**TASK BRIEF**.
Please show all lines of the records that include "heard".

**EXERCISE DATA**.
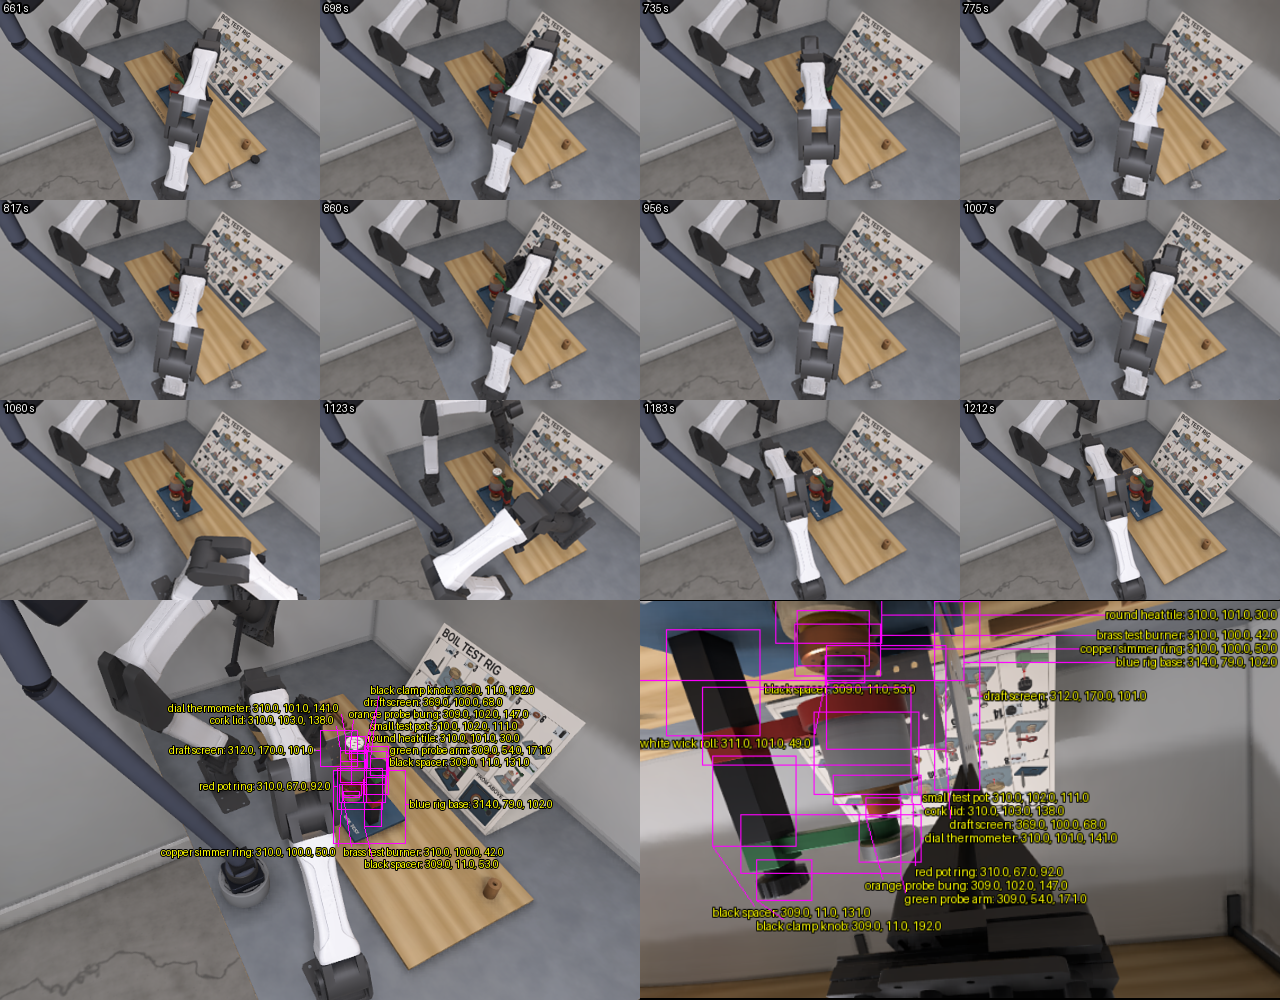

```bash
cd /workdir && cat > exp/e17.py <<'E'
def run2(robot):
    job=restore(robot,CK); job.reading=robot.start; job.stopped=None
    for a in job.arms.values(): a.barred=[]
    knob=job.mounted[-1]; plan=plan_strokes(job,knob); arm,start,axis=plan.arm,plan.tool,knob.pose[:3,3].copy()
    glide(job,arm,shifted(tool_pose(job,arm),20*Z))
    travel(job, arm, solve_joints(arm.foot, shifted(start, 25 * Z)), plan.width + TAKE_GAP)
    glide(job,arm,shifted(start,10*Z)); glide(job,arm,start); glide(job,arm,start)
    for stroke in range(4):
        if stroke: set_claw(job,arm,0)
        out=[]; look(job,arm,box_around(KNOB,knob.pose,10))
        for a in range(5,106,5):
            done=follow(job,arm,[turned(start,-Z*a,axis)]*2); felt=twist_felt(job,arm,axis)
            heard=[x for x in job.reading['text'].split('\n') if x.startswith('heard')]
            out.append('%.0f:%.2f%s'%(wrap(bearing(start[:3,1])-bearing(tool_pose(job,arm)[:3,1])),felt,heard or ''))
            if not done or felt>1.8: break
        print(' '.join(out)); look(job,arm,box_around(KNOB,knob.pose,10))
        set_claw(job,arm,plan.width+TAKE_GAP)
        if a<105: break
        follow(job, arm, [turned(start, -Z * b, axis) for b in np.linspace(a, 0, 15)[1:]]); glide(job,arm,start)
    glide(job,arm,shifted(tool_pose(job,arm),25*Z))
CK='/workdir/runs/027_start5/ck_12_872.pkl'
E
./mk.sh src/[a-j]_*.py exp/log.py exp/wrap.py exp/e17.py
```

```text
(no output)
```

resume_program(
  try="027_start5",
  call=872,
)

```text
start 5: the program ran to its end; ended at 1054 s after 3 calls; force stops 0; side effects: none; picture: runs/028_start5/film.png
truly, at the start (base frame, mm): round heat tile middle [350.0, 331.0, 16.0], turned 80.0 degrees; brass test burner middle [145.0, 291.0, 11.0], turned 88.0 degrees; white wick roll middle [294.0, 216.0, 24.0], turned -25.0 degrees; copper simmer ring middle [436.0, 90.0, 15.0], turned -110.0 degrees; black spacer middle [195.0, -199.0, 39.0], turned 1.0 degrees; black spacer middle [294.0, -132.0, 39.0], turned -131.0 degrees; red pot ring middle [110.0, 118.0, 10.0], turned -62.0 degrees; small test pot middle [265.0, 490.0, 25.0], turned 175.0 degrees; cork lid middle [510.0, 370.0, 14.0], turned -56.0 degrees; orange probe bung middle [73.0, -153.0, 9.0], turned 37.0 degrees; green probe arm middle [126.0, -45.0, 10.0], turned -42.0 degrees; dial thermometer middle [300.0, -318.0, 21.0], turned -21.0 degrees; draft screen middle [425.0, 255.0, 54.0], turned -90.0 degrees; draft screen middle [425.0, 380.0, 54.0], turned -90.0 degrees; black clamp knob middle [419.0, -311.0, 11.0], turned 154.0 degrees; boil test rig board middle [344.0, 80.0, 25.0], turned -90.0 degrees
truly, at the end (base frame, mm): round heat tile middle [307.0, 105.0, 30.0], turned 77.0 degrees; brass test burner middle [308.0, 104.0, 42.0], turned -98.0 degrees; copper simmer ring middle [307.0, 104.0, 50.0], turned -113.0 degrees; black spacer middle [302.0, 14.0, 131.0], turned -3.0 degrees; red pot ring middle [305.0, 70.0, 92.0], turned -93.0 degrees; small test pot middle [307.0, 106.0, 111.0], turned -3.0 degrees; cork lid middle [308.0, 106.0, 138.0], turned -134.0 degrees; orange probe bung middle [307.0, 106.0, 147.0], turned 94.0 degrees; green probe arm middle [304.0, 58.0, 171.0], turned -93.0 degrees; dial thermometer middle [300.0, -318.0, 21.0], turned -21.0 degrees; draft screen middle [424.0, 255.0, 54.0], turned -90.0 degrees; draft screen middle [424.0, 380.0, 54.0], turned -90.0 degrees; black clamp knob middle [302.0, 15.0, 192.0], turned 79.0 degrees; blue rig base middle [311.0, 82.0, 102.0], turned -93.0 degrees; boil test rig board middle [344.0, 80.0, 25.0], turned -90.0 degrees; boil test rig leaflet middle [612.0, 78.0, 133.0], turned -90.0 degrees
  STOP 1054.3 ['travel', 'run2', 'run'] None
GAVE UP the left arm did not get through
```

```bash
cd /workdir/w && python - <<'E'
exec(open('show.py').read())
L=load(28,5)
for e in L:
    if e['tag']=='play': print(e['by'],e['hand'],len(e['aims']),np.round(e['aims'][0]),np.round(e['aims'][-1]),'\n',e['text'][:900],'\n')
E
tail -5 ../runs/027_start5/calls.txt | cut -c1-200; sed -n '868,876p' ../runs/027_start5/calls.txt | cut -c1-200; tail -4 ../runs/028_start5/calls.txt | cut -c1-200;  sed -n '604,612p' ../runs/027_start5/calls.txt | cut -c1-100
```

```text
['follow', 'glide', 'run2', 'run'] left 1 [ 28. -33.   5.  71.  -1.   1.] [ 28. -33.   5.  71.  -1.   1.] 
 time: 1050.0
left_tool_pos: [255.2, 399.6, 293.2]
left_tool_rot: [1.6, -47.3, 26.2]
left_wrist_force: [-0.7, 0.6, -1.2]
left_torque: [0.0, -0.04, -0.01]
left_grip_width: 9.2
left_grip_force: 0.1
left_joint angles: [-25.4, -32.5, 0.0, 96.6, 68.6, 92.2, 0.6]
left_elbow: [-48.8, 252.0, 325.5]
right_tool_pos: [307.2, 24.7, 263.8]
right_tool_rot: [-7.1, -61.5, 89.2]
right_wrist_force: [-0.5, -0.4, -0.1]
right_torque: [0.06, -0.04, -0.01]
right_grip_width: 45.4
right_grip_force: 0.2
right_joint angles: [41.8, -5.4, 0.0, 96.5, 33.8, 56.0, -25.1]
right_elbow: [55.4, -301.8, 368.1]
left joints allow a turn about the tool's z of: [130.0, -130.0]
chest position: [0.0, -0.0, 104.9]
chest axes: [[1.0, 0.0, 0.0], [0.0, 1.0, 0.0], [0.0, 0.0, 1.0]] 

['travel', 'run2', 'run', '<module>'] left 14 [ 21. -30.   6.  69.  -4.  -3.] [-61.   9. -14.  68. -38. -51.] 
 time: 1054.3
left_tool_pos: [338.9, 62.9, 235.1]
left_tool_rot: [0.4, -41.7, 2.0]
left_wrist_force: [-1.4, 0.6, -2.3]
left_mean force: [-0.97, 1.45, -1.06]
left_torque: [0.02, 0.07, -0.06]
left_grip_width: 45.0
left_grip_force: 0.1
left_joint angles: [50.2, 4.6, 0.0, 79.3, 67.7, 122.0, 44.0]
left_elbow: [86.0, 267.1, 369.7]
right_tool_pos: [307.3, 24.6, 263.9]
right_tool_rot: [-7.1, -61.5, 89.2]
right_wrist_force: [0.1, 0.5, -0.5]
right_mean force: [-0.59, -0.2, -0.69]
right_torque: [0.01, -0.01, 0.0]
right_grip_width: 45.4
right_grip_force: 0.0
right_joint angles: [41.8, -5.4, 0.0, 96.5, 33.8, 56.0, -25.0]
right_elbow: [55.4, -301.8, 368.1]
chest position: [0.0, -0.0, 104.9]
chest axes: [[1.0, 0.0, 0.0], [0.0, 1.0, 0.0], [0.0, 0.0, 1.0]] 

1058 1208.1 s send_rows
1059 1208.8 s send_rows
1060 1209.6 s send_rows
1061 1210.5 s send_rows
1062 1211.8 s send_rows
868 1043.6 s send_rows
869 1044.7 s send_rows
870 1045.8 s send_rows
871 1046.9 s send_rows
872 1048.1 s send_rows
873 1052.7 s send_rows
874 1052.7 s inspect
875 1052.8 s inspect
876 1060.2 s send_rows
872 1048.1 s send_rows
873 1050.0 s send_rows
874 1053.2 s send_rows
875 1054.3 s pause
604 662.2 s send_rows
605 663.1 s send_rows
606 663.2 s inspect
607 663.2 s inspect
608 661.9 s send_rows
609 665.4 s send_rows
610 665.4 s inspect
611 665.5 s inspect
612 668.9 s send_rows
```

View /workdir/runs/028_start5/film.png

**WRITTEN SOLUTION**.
            heard=[x for x in job.reading['text'].split('\n') if x.startswith('heard')]
            out.append('%.0f:%.2f%s'%(wrap(bearing(start[:3,1])-bearing(tool_pose(job,arm)[:3,1])),felt,heard or ''))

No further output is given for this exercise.